2008-02-14 Thread Con.Traas
Hello all,

We are experiencing a lovely warm spell for this time of the year, and
St. Valentine's Day. Although warm, the trees are not so advanced as
they were a few years ago, when the first Victoria plum trees started
flowering at this time. So, at the moment it looks as though (assuming
the weather does not remain warm for too long) we will have an early
spring, but not one for the record books, which is a relief, as we have
often had damaging frosts in early May, which is still a long way off.

On our own farm we still have apples in store, and thanks to the
Smartfresh treatment, they are really excellent.

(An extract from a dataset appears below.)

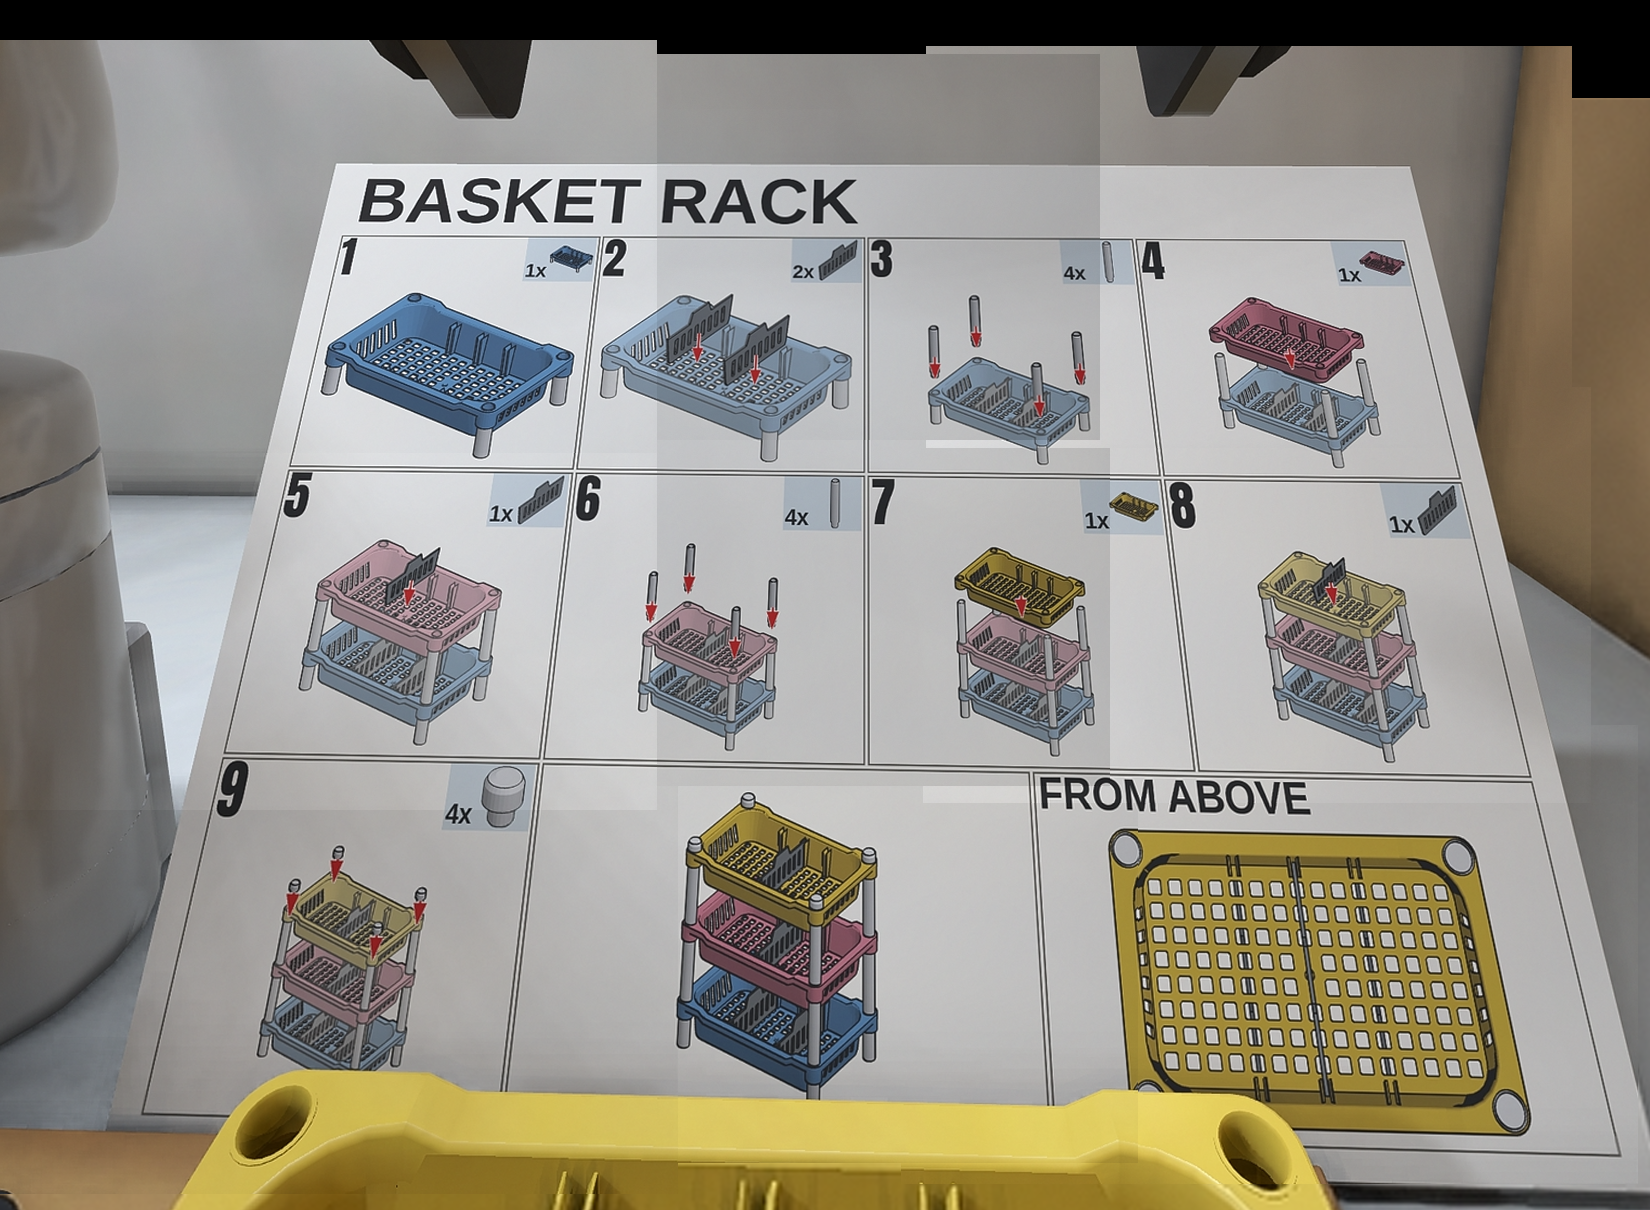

In fact, they seem to
stay that fresh that I need to add far fewer high-acid apples to my
juice to get a nice balance between sweetness and acidity. My only
problem is to figure out what to do with the high acid apples.

In general growers were happy with apple demand this year, but are very
concerned about the rising costs of fertiliser (linked to oil prices it
seems), and agrochemicals. However, labour is still the number one cost,
and it looks likely to remain that way. At least in Ireland it is
possible to get labour, whereas in the UK and Holland, it can be very
difficult.

I would be interested to hear what prospects are like in other parts of
the World, and how the spring is shaping up. Right now I've got to go
out and do a bit of work.

Con Traas

 

 



Re: Apple-Crop: Spring 2008

2008-02-14 Thread Bill Shoemaker
Con

It is still the dead of winter here, with Spring still far away. 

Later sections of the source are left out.